Effect of Fe/Co ratio on the microstructure and properties of a typical FeCo-based amorphous alloys

In this current study, the effect of various Fe/Co ratios on microstructure, thermal stability, microhardness, corrosion resistance and soft magnetic properties of FexCo7(2-x)Y(3)Si(10)B(15) (x = 8, 12, 18, 24 and 36 at.%) amorphous alloy ribbons was investigated. Due to the similar atomic radii of Fe and Co ferromagnetic elements, we have prepared a series of glassy alloy ribbons with different Fe/Co ratios through single roller melt-spinning method and have determined their phase structures, thermal stability, microhardness, soft magnetic and anticorrosion properties. Results present that the alloy ribbons with 36 at.% Fe can maintain fully amorphous state, while there are not only broad peaks at about 2 theta = 45 but also sharp crystallization peaks at 2 theta = 66 existing for the other four ribbon samples. The thermal stability of alloy ribbons gradually increases with the augmentation of Fe content.
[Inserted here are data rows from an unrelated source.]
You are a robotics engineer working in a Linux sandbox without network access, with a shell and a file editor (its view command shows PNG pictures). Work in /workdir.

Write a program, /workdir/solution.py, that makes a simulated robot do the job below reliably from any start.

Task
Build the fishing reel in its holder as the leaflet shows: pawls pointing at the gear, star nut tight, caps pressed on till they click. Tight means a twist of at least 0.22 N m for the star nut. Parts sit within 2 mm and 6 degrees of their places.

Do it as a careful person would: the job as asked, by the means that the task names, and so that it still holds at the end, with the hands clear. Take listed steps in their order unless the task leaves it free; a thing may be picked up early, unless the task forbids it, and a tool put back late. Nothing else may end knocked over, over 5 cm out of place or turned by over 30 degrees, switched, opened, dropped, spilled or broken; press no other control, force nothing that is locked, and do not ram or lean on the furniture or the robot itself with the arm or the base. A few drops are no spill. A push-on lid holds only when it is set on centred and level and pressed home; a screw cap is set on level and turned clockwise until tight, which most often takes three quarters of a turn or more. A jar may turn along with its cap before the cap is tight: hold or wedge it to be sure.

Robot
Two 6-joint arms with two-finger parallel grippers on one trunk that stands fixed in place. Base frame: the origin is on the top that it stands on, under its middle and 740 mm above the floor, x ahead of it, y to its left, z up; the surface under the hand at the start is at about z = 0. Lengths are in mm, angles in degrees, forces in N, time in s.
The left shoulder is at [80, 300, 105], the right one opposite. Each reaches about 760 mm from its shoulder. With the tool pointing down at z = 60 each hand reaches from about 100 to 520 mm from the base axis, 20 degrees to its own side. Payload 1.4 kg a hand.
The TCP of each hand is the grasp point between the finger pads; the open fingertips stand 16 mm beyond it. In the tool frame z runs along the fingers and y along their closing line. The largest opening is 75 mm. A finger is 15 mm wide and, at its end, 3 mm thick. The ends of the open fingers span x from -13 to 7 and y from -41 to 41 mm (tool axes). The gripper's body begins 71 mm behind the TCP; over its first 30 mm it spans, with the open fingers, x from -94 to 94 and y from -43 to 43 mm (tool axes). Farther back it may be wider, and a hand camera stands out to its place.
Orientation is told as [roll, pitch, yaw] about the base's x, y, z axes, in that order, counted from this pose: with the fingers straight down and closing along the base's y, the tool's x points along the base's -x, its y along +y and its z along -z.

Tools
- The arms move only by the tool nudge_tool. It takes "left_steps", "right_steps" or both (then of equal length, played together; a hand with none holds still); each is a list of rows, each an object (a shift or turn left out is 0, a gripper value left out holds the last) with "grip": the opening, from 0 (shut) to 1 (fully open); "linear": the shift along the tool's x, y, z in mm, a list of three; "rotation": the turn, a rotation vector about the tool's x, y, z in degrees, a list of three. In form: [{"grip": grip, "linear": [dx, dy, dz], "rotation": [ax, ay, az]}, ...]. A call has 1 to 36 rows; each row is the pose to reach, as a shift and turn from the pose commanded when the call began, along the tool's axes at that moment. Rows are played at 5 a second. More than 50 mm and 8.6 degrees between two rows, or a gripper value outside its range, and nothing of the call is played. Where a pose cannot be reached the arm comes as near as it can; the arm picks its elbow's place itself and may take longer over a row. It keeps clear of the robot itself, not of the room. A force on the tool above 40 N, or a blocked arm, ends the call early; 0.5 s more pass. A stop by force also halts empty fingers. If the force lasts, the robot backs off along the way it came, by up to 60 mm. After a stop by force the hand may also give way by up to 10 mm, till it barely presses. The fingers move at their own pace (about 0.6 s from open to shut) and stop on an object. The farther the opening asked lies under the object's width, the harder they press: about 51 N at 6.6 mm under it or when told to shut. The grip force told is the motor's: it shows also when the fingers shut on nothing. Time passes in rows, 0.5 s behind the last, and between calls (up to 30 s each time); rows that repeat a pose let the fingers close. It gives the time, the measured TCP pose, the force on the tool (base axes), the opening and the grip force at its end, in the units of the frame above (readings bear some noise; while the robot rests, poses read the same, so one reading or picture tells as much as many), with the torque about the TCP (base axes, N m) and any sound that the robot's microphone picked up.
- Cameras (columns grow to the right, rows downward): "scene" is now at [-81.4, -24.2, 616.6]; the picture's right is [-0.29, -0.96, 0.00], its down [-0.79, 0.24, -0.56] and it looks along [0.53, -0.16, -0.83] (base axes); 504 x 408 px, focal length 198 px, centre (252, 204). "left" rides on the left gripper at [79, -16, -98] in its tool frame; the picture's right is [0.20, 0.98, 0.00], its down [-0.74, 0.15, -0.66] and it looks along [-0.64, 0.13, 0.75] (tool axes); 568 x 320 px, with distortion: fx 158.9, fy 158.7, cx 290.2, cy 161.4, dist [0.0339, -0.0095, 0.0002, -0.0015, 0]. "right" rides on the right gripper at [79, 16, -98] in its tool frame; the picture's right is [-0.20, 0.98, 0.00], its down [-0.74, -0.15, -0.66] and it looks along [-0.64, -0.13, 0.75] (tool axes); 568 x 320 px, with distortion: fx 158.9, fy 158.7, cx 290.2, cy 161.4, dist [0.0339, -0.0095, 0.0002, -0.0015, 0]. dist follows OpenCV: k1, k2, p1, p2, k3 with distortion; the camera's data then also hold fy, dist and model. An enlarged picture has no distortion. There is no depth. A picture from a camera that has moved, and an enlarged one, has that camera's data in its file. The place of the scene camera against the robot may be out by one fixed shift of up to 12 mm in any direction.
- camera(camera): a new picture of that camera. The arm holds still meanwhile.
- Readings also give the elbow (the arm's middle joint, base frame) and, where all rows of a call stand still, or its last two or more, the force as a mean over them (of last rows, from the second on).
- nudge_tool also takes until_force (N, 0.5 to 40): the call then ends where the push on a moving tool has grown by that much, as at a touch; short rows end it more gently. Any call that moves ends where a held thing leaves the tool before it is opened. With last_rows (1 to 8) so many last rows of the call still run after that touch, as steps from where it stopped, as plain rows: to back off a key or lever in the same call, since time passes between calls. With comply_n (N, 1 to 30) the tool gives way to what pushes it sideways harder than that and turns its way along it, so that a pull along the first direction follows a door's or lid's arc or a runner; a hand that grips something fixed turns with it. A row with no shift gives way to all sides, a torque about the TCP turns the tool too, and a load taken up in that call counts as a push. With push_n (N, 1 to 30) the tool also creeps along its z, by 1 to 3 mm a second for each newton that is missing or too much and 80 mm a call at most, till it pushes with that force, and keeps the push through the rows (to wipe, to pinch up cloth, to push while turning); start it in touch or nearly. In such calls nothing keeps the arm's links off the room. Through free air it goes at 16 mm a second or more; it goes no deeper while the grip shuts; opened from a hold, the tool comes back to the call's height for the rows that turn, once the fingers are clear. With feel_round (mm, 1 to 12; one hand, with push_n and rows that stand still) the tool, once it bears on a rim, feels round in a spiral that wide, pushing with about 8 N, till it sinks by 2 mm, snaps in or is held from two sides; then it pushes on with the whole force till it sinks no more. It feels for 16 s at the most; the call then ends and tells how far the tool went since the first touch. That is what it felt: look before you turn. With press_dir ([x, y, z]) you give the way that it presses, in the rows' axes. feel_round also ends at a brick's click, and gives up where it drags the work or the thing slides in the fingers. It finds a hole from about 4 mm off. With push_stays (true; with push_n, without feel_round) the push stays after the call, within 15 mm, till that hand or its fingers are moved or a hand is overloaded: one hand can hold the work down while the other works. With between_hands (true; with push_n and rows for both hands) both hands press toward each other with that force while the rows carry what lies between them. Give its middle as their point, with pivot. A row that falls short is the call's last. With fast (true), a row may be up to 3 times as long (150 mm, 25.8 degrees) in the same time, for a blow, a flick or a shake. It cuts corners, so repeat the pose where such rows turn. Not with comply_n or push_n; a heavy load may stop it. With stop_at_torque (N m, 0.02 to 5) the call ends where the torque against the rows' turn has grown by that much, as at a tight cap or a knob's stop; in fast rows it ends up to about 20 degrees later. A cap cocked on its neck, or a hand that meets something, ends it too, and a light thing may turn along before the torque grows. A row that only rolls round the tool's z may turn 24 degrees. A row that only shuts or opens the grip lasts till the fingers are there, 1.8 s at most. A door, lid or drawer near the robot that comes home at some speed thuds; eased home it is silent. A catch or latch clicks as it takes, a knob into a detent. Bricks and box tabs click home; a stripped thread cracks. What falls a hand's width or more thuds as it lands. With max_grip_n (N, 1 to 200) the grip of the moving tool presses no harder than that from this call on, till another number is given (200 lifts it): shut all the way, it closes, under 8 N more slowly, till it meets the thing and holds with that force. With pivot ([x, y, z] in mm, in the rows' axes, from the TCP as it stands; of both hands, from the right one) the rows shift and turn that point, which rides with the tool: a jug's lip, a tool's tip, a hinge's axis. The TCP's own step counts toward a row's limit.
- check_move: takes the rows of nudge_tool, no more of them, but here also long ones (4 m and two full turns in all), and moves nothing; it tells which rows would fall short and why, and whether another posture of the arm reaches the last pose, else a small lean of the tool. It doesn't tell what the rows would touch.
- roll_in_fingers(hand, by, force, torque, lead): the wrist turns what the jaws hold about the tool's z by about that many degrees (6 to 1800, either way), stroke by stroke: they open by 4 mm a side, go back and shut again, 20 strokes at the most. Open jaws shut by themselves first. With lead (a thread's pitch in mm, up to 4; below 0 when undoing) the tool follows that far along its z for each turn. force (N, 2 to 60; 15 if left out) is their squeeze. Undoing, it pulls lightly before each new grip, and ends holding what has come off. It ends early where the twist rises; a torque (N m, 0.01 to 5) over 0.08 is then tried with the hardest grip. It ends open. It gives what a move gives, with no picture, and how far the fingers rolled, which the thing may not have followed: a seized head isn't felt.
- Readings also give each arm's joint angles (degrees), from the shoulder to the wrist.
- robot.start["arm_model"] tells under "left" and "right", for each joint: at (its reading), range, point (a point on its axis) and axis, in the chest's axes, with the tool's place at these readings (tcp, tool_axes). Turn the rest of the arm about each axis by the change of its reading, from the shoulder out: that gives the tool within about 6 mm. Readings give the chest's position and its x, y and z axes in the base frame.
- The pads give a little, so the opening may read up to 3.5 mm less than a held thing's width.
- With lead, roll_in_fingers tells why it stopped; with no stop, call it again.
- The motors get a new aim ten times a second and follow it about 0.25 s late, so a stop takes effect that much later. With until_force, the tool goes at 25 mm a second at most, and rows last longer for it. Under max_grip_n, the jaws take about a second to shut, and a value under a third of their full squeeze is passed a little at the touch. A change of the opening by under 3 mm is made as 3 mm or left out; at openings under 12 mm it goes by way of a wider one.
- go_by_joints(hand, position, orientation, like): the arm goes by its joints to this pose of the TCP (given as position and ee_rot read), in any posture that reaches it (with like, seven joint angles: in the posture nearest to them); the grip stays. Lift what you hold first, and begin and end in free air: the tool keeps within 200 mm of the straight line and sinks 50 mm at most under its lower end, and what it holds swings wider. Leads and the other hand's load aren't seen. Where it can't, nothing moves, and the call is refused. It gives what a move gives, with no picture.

The maximum crystallization onset temperature under the heating condition of 20 K/min is about 911.0 K for Fe(36)Co(36)Y3Si(10)B(15) alloy specimen. The average microhardness of these amorphous ribbons in as-spun state and after immersed in 3.5 wt% NaCl solution for 30 h can be up to 1567 HV0.1 and 1147 HV0.1 or above, respectively. Besides, the microstructural characterization of ribbon surface with various Fe/Co ratios in as-received and corroded states was used by scanning electron microscopy. Altering Fe/Co ratios can also improve the anti-corrosion and soft magnetic performances of alloy ribbons. The most positive self -corrosion potential and the smallest corrosion current density are approximately -0.551 V and 2.685 mu A/cm(2) for Fe24Co48Y3Si10B15 amorphous alloy ribbons. The maximum saturation magnetic flux density is 0.92 T when Fe/ Co ratio reaches 1:1. Thus, it can be summarized that FeCoYSiB amorphous alloy ribbons with proper Fe/Co ratio possess the better anti-corrosion property, high microhardness, superior thermal stability and acceptable soft magnetic properties simultaneously, which might broaden possibilities for the development and engineering application of high-performance metal materials.